Enfim, o largo crescimento do protestantismo
mostra, nesta transição religiosa, como a ideologia dominante perpassa todas as
formas sociais, a doutrina evangélica louva a categoria do trabalho que
discutimos anteriormente, dentre tantos outros fatores que contribuem para o
assentamento ideológico do capitalismo. Nos séculos XX-XXI tivemos o
crescimento brutal da “teologia da prosperidade” além de outras da mesma
espécie, verdadeiras amálgamas religiosas que servem como formas-ideológicas de
reprodução do capital, seja instituindo uma suposta “ética” no cotidiano dos
indivíduos, seja constituindo estruturas institucionais religiosas que
interferem diretamente na vida coletiva, inclusive, tomando de assalto o Estado
Burguês e acabando rapidamente com a tal noção de “Estado laico” no moderno
Estado Democrático de Direito.
Por fim, o caso do direito também é elementar,
as leis do direito moderno são baseadas nas formas das relações de produção. A
forma-jurídica é uma derivação da forma-mercadoria, como um reflexo espelhado,
não no sentido de cópia, mas de condicionamento e de origem (gênese), uma
relação entre fundante e fundado. A ideia do que é “justo” e do que é “injusto”
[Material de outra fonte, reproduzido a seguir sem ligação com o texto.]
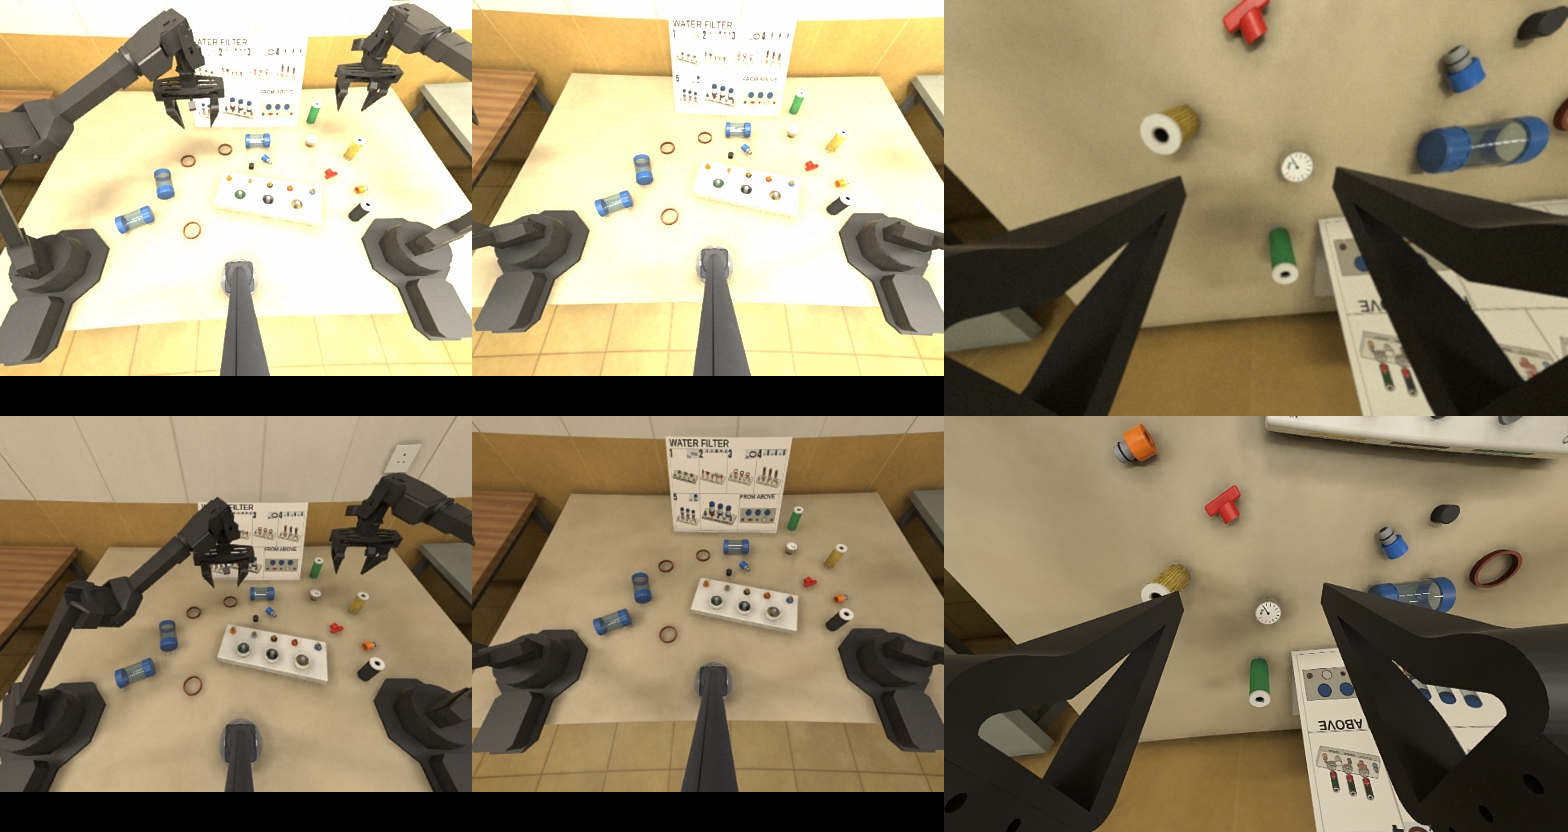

tem direta correlação com aquilo que atenta ou não contra a propriedade privada
dos meios de produção, para comprovar isto basta vermos que as bases teóricas
dos ordenamentos jurídicos burgueses, em especial no âmbito civil, configuram
uma réplica da sociedade de trocas e contratos do capital que a reproduz em sua
formalidade. Ou mais, adentrando na práxis social e na seara criminal,
analisando quem está sendo punido na sociedade de classes, a realidade não nos
deixa negar.
Temos como exemplo o Brasil, que passa por um
período de explosão em massa de sua população carcerária, fato comum nas
sociedades capitalistas contemporâneas em que ele está inserido. No país, em
última pesquisa mais detalhada e completa feita pelo Conselho Nacional de
Justiça (CNJ) em 2017, que foi retirada do site oficial, mas que pode ser
encontrada ainda em sites secundários[2], tínhamos o número de
726.712 presos, sendo que os crimes de tráfico de drogas representavam entre
28% a 30% dos processos que envolviam réus presos; o crime de roubo, 21%; o de furto,
16%; o de homicídio, 11%; entre outros em menor escala, segundo o levantamento
de 2017 do Conselho Nacional de Justiça[3]. Desta forma, a maior
parte dos encarcerados estava enquadrada em algum dos artigos da Lei. 11.343/06,
que institui o Sistema Nacional de Políticas Públicas sobre Drogas – (Sisnad);
que prescreve medidas para prevenção do uso indevido, atenção e reinserção
social de usuários e dependentes de drogas; estabelece normas para repressão à
produção não autorizada e ao tráfico ilícito de drogas e define crime. A
maioria destes presos era composta de negros, cerca de 64% a 65%. Do ano de 2017
para o ano de 2019 houve um aumento da massa carcerária absoluta total, que
passou de 726.712 para 812.564 presos, sendo que destes, 41,5% (337.126) são
presos provisórios, ou seja, cujos processos ainda estavam sem trânsito em
julgado, o que, por consequência, também aumentou a porcentagem dos condenados
ou réus relacionados com as tipificações da Lei 11.343/06[4]. Todos estes novos dados
de 2019 foram divulgados pelo Banco Nacional de Monitoramento de Prisões (BNMP
2.0),[5] mas esta pesquisa mais
contemporânea é pouco detalhada em relação às anteriores, pois não houve em sua
metodologia o recorte racial[6] e, também, alguns Estados
não fizeram a computação total de todos os seus presos, o que pode significar
que temos uma população carcerária ainda maior, “O número de presos pode ser
ainda maior porque alguns estados não completaram totalmente a implantação do
sistema e por isso ainda fornecem informações parciais.” (BARBIÉRI, Luiz
Felipe. 2019).
Diante de todos estes dados, fica evidenciado que o Estado brasileiro realiza uma política forte e punitiva de coibição às drogas, por meio da conhecida “guerra às drogas”, como chamada popularmente, onde ela realmente direciona-se, predominantemente, para indivíduos de determinada classe social e/ou cor de pele, constituindo uma forte estigmatização destes grupos sociais no país, como assevera Olmo, citado por Salo de Carvalho:
[...] o problema da droga se apresentava como uma ‘luta entre o bem e o mal’, continuando com o estereotipo moral, com o qual a droga adquire perfis de ‘demônio’; mas sua tipologia se tornaria mais difusa e aterradora, criando-se o pânico devido aos “vampiros” que estavam atacando tantos ‘filhos de boa família’. (OLMO, A Face Oculta da Droga, p.34. In.: CARVALHO, Salo de. 2013, p. 64).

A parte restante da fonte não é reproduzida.